Para mí no hay izquierda fuera del marxismo. La izquierda no es izquierda a menos que
sea marxista (Estévez, 2018).
Eso nos lleva a plantear un problema nada fácil de resolver: ¿qué entendemos por
izquierda? El tema ha sido abordado de forma abundante y, por lo mismo, no puede
haber definición única. No aspiramos a darla aquí, pero acaso podemos establecer un
principio rector:1 la izquierda se establece desde la realidad que viven los excluidos de
un sistema de dominación y, en consecuencia, promueve su liberación. Es claro, como
lo ha dicho Norberto Bobbio, que lo que llamamos izquierda tiene a la promoción de
la igualdad como una de sus ideas rectoras, aunque no la única (Bobbio, 1998),2 pues,
como señala Adolfo Sánchez Vázquez, no puede excluirse la libertad y la democracia,
así como tampoco la moral (Sánchez, 2007: 15-39). Por lo mismo, el pensamiento que
llamamos de izquierda es crítico de la concentración del poder y la riqueza en pocas
manos y promueve principios de justicia distributiva, partiendo de la alteridad excluida.
Siendo así, podemos decir que, bajo diferentes circunstancias, fueron de izquierda
Espartaco, Bartolomé de Las Casas, Túpac Amaru II, Miguel Hidalgo, Emiliano
Zapata, Martin Luther King, Sor Juana Inés de la Cruz u Olympe de Gouges, por citar
solamente algunos ejemplos. Es claro que la teoría marxista es, por su naturaleza crítica,
acaso la que es identificada inequívocamente como la izquierda, y bien puede afirmarse
que es teóricamente la izquierda más radical posible, pero limitar tal denominación
sólo a lo relativo a sus planteamientos reduce significativamente su concepción, de tal
forma que, en esa lógica, tampoco podríamos llamarle izquierda a la de los jacobinos
emergidos de la Revolución Francesa, los causantes de que usemos tal denominación
para quienes se oponen a los privilegios de las élites.
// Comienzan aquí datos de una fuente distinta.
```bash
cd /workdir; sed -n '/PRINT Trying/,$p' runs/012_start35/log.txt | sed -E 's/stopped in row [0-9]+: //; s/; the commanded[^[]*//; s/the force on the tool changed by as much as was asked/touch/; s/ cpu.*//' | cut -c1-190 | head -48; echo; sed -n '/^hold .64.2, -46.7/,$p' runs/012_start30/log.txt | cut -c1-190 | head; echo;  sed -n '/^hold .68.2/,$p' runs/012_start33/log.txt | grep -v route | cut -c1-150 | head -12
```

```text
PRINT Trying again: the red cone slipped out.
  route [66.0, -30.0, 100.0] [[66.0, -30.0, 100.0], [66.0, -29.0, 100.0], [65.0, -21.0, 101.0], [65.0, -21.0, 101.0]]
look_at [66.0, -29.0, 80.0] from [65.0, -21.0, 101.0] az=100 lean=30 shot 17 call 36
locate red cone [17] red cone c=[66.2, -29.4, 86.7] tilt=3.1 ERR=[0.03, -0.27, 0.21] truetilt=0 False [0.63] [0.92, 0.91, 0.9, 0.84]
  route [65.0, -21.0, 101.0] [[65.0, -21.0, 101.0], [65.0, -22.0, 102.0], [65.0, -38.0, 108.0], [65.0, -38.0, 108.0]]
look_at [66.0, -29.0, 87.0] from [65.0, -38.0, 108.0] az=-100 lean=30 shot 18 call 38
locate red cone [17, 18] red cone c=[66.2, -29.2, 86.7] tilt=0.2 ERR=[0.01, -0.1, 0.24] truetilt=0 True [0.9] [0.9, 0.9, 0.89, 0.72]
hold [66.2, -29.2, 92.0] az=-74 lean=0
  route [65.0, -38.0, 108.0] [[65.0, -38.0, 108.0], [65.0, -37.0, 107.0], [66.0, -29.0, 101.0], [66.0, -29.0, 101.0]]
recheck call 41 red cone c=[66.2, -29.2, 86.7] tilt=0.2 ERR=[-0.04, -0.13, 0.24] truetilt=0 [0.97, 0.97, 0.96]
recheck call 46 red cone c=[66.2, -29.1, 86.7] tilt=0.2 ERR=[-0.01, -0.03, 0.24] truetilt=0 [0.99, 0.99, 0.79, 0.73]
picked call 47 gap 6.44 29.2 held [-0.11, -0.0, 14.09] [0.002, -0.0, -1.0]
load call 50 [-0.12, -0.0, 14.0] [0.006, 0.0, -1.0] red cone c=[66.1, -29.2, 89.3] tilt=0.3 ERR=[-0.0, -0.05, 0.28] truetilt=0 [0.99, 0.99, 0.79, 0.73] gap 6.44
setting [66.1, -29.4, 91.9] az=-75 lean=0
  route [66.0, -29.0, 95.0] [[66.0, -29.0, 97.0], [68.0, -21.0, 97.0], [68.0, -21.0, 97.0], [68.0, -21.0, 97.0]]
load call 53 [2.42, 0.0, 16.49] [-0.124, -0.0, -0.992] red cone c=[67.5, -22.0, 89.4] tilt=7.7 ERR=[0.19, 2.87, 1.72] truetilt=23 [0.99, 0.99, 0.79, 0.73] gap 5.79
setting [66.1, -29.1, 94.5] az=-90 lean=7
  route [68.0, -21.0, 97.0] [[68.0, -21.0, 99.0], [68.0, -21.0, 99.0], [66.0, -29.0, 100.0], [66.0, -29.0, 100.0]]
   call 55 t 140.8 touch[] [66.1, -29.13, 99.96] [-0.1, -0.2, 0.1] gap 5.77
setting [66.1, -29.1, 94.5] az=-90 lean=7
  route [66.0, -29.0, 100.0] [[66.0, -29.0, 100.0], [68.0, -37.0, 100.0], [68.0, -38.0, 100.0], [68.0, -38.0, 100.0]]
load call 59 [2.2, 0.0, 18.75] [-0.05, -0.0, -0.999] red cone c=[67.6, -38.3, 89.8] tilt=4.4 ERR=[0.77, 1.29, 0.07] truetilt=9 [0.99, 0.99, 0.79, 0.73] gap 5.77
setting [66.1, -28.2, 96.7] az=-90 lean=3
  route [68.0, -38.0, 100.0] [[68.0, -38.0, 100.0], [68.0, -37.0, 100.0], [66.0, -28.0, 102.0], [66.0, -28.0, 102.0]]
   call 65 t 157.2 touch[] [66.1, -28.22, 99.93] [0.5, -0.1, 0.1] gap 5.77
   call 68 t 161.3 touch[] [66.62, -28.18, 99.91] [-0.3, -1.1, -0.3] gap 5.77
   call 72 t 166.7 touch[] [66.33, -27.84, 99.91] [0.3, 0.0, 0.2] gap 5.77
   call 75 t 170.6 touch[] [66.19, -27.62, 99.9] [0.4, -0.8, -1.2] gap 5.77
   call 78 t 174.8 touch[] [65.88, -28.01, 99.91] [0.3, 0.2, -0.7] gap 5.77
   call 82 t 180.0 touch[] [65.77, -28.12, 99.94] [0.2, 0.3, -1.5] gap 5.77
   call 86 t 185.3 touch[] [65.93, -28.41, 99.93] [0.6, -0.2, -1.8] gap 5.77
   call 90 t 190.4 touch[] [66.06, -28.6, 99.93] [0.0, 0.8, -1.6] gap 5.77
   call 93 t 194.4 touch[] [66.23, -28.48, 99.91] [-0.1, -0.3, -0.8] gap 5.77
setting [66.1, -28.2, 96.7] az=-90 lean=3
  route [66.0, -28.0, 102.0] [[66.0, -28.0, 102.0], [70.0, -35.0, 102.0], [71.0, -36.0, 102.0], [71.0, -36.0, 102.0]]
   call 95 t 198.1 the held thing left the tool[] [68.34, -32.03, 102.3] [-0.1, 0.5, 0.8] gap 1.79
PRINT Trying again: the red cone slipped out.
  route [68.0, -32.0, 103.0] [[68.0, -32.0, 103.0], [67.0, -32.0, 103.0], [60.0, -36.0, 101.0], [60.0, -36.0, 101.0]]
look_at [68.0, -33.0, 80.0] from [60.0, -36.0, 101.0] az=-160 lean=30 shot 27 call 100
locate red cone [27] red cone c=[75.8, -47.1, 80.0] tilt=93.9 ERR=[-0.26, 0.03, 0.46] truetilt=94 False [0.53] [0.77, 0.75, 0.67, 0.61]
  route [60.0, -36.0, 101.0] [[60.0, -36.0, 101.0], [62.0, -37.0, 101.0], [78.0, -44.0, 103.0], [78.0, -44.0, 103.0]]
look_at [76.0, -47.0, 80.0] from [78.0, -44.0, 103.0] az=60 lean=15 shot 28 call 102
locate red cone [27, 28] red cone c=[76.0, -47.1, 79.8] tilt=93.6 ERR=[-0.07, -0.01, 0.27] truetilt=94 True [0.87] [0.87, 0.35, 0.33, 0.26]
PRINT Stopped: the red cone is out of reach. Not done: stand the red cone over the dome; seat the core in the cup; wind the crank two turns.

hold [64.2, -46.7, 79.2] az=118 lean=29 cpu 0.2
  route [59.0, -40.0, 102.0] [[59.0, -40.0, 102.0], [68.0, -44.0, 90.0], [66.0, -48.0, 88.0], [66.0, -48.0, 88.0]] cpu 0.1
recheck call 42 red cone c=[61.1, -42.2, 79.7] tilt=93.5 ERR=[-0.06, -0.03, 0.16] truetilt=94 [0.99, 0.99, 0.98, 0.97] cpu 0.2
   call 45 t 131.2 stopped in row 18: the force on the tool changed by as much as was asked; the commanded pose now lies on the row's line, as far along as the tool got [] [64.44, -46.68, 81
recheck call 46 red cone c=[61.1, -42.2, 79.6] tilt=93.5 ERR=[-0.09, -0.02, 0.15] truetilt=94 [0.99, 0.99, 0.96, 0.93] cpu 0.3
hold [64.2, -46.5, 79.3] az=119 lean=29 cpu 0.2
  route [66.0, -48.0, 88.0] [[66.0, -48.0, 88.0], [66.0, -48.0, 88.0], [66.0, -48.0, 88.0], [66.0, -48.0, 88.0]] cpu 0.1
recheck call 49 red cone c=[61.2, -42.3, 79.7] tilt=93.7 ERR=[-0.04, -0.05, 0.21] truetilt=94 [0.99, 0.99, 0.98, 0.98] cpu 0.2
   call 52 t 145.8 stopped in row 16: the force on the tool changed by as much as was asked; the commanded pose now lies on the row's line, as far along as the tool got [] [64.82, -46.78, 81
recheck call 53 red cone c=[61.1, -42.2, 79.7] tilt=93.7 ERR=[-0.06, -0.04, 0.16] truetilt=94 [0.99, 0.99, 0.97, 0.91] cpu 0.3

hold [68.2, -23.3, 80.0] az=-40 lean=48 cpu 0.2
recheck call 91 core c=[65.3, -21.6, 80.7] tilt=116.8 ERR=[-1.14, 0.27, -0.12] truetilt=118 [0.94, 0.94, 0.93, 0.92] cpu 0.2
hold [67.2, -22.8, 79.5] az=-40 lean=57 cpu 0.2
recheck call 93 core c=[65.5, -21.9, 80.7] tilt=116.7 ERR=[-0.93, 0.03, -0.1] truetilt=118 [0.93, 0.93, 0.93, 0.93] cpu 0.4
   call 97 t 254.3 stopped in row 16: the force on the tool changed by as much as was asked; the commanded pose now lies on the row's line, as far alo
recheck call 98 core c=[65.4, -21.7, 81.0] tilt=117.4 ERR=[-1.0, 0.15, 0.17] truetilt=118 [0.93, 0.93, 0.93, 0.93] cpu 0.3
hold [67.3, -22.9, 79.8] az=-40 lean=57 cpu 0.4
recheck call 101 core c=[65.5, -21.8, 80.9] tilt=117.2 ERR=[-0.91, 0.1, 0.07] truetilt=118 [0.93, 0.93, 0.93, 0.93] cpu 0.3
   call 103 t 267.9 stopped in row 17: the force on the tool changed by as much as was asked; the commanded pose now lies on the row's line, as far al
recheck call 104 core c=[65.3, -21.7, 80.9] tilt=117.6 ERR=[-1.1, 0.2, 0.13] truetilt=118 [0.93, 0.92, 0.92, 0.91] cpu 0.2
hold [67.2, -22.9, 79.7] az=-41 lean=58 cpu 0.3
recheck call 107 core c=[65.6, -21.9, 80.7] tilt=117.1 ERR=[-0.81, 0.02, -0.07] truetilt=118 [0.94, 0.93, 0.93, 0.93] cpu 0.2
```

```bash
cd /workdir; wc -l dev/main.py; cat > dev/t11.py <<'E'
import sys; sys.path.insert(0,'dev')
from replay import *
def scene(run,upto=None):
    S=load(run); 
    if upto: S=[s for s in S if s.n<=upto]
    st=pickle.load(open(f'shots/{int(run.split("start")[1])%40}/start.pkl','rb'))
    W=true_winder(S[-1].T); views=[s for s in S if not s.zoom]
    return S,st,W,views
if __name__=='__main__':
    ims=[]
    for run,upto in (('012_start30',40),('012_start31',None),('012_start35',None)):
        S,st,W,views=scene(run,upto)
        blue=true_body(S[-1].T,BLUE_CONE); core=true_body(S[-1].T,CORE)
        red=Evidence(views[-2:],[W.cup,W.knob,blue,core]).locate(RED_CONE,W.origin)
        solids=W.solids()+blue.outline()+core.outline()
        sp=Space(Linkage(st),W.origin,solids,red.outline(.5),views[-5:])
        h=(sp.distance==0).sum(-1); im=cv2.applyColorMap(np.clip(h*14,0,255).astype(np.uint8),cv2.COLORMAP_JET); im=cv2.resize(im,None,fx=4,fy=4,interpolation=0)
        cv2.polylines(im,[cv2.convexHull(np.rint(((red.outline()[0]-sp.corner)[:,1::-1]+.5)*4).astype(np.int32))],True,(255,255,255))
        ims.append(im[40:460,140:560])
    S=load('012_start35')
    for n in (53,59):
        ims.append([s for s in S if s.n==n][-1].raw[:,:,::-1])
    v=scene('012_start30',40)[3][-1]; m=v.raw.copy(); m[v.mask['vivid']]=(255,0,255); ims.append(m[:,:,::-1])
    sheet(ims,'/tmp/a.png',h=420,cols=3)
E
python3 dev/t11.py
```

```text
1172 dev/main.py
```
Ahora bien, habría que decir, en segundo término, que no debe hablarse de una
sola forma de entender la práctica de la izquierda, sino de varias, y posteriormente
señalar, si es el caso, a cuál de ellas pertenece Morena. En efecto, podríamos hablar
de la izquierda marxista partidaria mexicana, que tuvo en los militantes del Partido
Comunista Mexicano (PCM) (1919-1981) a sus más representativos exponentes (Diego
Rivera, Frida Kahlo, David Alfaro Siqueiros, Valentín Campa, Demetrio Vallejo, entre
1
El señalamiento está inspirado en la Filosofía de la liberación, de Enrique Dussel (2011b),
particularmente en el tema de la exclusión.
2
No obstante, Bobbio (1998: 135-152) aclara que tal criterio es insuficiente y no debe enten-
derse como igualdad en todos los aspectos.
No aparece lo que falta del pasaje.